18歳のロンドンで、初めて「自分の香り」を見つけた

18歳のロンドンで、初めて「自分の香り」を見つけた

今では、暮らしの中で香りは欠かせない存在です。

30年以上、たくさんのフレグランスを纏ってきました。

では、そのルーツはどこだったのでしょう。
18歳で渡ったロンドンでした。

すれ違う人も、出会う人も、皆それぞれの香りを身につけていました。
ホストマザーの老婦人も。
それが当たり前の嗜み。

今でも思い出せるのは、キャシャレルの名香「アナイス アナイス」をつけている人とすれ違うたび、思わず目で追いたくなっていたこと。
ユリを思わせるクラシカルな香り。
凛としているのに、ふわりと女性らしさもある。
香りだけで、その人の印象まで心に残る。

そんな体験は、それまでの私にはありませんでした。

衝撃でした。

これがカルチャーショックというものなのかも。

私も、自分だけの香りが欲しい。
そう思うようになりました。

当時の日本のハイファッション誌やモード誌の裏表紙にも、よくゲランのサムサラの広告が載っていたことも覚えています。

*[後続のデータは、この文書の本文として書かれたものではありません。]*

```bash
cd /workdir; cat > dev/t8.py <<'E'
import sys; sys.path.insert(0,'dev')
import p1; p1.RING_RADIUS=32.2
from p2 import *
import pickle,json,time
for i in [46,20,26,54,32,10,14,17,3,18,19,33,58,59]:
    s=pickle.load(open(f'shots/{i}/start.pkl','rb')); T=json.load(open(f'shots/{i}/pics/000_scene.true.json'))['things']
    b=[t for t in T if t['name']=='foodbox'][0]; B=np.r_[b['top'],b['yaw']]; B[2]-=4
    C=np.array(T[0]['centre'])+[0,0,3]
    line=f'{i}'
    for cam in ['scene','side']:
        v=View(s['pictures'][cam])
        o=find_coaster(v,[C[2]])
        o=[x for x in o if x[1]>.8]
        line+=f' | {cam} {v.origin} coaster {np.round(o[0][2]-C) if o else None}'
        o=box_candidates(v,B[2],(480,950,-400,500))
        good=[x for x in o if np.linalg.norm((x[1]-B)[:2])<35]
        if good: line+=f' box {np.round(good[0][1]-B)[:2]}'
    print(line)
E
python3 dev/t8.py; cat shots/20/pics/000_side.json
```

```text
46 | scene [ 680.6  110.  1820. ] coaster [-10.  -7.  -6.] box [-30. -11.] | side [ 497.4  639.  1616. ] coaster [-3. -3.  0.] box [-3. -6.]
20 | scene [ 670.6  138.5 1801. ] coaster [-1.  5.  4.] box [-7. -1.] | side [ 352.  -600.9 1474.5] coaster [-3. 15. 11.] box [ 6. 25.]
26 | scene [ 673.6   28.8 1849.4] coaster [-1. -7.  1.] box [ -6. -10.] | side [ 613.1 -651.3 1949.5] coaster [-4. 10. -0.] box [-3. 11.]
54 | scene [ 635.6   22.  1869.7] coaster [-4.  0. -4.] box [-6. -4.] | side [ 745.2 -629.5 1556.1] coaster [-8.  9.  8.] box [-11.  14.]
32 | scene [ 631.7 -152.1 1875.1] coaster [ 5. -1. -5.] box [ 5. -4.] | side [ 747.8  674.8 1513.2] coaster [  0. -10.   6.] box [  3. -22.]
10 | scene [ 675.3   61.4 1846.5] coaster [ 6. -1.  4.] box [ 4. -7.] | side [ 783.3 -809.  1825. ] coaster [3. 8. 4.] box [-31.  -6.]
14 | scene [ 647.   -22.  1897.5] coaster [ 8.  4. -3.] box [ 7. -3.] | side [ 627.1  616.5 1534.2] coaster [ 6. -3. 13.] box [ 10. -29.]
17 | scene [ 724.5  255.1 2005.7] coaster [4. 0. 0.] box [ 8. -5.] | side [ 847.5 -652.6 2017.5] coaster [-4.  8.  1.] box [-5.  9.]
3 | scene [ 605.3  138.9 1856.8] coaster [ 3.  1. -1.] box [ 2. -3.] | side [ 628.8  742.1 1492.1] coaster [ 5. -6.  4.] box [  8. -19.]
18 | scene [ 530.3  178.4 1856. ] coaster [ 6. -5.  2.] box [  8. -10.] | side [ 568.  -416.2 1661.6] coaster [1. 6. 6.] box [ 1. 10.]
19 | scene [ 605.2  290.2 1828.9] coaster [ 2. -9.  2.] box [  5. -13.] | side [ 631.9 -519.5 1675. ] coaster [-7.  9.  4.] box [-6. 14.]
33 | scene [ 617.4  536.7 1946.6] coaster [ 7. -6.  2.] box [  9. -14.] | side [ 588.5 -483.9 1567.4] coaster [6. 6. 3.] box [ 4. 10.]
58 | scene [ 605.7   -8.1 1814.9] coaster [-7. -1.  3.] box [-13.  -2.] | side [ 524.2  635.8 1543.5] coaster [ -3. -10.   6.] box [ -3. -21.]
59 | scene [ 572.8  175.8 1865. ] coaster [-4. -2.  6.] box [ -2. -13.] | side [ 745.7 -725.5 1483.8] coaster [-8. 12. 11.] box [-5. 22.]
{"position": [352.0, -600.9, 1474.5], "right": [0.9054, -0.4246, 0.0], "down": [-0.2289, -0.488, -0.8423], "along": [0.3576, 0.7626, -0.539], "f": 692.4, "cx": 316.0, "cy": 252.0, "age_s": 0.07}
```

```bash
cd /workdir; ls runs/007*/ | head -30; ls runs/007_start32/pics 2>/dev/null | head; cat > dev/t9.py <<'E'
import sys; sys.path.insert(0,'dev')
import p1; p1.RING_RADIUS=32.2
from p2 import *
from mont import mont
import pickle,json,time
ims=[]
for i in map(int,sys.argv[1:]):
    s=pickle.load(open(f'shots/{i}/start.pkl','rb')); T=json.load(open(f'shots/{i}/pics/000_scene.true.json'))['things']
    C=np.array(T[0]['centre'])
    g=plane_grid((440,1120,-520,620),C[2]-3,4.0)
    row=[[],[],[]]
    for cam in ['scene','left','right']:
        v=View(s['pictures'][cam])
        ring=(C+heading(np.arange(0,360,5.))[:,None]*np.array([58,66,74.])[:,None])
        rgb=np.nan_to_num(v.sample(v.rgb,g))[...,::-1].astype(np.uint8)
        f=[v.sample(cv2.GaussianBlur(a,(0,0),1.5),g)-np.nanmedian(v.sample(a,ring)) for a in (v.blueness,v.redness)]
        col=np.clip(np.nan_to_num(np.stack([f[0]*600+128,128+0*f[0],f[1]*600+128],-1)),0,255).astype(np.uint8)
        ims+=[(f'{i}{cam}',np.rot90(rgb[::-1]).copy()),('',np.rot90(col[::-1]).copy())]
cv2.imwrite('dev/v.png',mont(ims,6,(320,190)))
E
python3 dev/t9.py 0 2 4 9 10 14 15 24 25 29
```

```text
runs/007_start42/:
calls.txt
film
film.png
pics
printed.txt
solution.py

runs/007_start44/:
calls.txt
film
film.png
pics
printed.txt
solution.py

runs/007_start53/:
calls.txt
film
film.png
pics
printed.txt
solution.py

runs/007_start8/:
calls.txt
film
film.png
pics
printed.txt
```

それまでの私は、祖母が誰かの海外旅行のお土産にもらったシャネルの5番を使ったことがある程度。
しかも、適量も分からず、つけ過ぎていただけでした。

何か、自分らしい香りは?

ロンドンの定期券「トラベルカード」を使って、街をあちこち歩き回りました。

トラベルカードは、中心部をゾーン1とし、その周囲をゾーン2、さらに郊外へ行くほど数字が大きくなる仕組みです。
私は当初、Charltonという街でホームステイをしていました。ゾーン3です。
そのエリア内なら、バスも地下鉄も国鉄(当時)も乗り放題。

とても便利で、学校帰りや休日、気の向くままに出掛けていました。
バスも停車中だったら、どこででも乗り降りできます。
車両の後ろがオープンになっているから。

ロンドンの1993年のトラベルカード

2枚のトラベルカードは、1日乗車券。
どちらも、平日の朝のラッシュアワー(通常は午前9時半以前など)を避けて利用する、割安のオフピークカードです。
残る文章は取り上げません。